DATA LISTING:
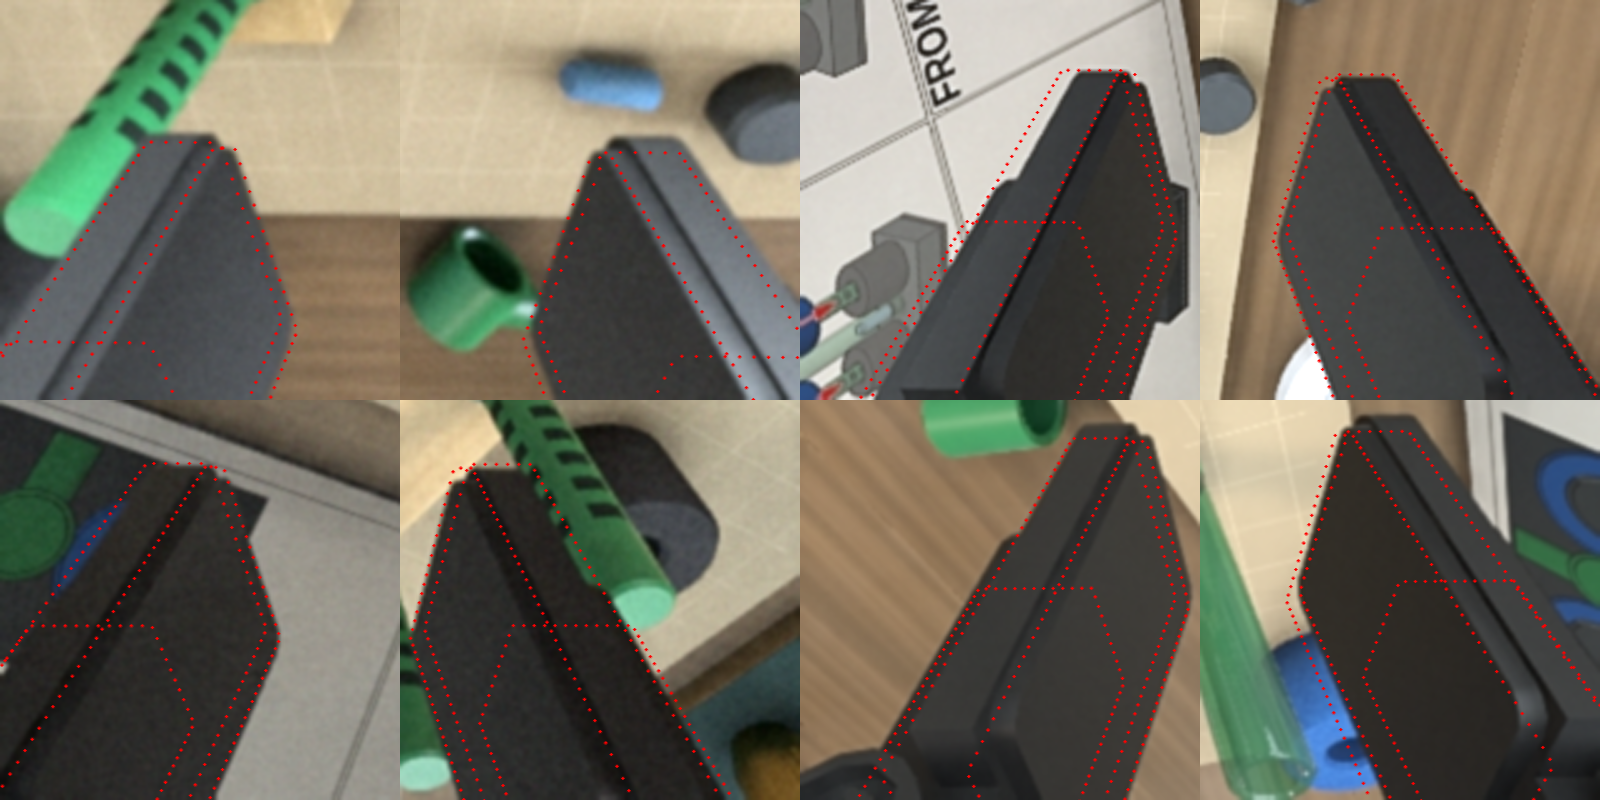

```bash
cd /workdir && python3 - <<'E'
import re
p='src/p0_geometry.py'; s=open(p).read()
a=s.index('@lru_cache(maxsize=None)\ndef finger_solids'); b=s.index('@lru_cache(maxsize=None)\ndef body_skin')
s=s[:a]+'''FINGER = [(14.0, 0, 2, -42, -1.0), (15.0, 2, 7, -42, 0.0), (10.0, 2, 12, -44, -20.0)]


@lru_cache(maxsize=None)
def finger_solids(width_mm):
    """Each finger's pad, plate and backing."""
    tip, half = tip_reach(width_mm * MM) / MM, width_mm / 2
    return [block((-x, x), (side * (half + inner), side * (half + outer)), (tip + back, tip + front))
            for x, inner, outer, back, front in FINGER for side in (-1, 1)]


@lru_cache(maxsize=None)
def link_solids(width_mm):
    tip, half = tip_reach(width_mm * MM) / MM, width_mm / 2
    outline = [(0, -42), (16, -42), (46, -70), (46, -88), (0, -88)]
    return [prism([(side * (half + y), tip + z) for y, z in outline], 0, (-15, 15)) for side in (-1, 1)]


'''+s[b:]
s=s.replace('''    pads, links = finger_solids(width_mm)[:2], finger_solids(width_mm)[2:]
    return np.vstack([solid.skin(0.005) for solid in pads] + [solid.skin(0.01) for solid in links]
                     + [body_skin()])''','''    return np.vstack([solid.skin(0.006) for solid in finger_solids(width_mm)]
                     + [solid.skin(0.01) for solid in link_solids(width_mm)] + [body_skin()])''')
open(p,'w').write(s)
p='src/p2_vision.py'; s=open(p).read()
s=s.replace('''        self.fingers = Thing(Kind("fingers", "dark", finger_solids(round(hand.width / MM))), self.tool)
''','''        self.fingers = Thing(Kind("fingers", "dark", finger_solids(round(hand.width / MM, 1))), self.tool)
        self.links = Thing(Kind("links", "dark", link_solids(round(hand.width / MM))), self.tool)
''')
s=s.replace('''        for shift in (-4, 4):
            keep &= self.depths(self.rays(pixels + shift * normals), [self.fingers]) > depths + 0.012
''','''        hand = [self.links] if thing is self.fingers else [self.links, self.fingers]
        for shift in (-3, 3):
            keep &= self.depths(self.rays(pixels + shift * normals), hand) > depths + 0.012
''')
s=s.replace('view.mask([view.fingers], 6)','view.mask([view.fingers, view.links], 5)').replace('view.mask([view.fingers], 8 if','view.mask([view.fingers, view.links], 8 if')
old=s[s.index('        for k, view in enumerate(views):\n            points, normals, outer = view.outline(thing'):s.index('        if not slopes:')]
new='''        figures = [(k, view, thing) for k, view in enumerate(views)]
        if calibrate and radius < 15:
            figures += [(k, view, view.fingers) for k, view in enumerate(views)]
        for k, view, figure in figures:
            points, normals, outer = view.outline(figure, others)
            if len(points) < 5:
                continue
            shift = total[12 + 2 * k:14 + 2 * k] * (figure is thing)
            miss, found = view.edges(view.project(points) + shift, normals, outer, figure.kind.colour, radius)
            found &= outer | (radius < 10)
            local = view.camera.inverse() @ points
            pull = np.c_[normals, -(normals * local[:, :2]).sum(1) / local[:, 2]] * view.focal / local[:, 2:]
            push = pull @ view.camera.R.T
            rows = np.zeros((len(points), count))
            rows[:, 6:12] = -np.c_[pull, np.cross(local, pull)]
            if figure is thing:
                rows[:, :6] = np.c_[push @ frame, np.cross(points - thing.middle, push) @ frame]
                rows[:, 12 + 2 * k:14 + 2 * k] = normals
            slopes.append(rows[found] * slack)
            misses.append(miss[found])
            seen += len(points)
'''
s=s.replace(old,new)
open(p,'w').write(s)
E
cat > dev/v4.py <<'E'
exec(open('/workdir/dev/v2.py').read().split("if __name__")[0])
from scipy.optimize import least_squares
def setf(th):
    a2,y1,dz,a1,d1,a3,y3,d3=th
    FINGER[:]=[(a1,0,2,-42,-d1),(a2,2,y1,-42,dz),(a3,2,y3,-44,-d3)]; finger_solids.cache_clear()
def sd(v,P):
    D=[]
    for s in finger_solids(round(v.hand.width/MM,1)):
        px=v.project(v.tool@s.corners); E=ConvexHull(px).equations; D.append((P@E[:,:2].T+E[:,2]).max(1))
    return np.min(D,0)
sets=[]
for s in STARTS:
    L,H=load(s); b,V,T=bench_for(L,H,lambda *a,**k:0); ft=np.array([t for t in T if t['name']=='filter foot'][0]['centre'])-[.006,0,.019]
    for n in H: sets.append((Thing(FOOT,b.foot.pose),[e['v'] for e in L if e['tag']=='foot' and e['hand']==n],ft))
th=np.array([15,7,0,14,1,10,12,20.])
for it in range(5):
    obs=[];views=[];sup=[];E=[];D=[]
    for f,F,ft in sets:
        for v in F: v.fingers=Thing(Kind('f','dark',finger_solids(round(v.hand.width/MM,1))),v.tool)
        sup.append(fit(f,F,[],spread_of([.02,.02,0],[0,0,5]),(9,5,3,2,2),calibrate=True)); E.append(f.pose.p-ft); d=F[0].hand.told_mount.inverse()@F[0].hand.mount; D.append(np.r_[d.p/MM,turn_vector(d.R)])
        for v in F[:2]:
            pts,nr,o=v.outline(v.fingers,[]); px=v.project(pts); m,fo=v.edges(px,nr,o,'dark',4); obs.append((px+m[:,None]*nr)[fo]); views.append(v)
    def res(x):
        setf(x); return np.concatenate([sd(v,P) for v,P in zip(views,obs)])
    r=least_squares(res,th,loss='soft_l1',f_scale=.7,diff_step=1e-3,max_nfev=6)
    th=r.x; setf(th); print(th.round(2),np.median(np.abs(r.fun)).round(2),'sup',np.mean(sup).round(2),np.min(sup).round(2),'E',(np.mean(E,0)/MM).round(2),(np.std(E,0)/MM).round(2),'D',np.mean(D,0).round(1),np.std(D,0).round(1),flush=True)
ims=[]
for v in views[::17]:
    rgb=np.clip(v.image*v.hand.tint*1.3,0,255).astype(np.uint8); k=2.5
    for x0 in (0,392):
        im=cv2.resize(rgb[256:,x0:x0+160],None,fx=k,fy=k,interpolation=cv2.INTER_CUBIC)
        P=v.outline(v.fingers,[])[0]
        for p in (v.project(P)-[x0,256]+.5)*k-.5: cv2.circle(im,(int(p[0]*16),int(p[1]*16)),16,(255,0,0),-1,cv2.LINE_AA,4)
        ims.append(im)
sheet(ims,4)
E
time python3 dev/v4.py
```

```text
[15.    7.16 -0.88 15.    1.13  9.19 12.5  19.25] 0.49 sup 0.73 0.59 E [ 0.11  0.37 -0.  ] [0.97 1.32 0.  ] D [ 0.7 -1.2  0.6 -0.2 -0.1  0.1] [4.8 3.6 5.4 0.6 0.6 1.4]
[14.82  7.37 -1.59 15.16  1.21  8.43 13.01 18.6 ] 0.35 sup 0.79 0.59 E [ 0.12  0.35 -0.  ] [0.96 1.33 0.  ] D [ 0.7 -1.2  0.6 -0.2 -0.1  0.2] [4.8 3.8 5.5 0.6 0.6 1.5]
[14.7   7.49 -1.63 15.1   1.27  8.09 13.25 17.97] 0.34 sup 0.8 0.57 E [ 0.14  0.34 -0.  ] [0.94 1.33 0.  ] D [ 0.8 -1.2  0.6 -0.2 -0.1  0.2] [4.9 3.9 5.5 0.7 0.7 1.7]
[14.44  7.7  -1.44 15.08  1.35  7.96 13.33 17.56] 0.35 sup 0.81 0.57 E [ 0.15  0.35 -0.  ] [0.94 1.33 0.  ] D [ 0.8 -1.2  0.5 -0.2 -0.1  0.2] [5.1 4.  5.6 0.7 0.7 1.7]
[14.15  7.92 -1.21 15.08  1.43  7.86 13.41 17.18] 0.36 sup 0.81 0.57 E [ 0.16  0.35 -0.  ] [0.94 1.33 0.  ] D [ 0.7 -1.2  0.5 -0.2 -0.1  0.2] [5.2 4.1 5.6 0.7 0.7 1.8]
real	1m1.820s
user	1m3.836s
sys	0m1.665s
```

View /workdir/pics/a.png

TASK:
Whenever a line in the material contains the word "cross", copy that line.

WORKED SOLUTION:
            rows[:, 6:12] = -np.c_[pull, np.cross(local, pull)]
                rows[:, :6] = np.c_[push @ frame, np.cross(points - thing.middle, push) @ frame]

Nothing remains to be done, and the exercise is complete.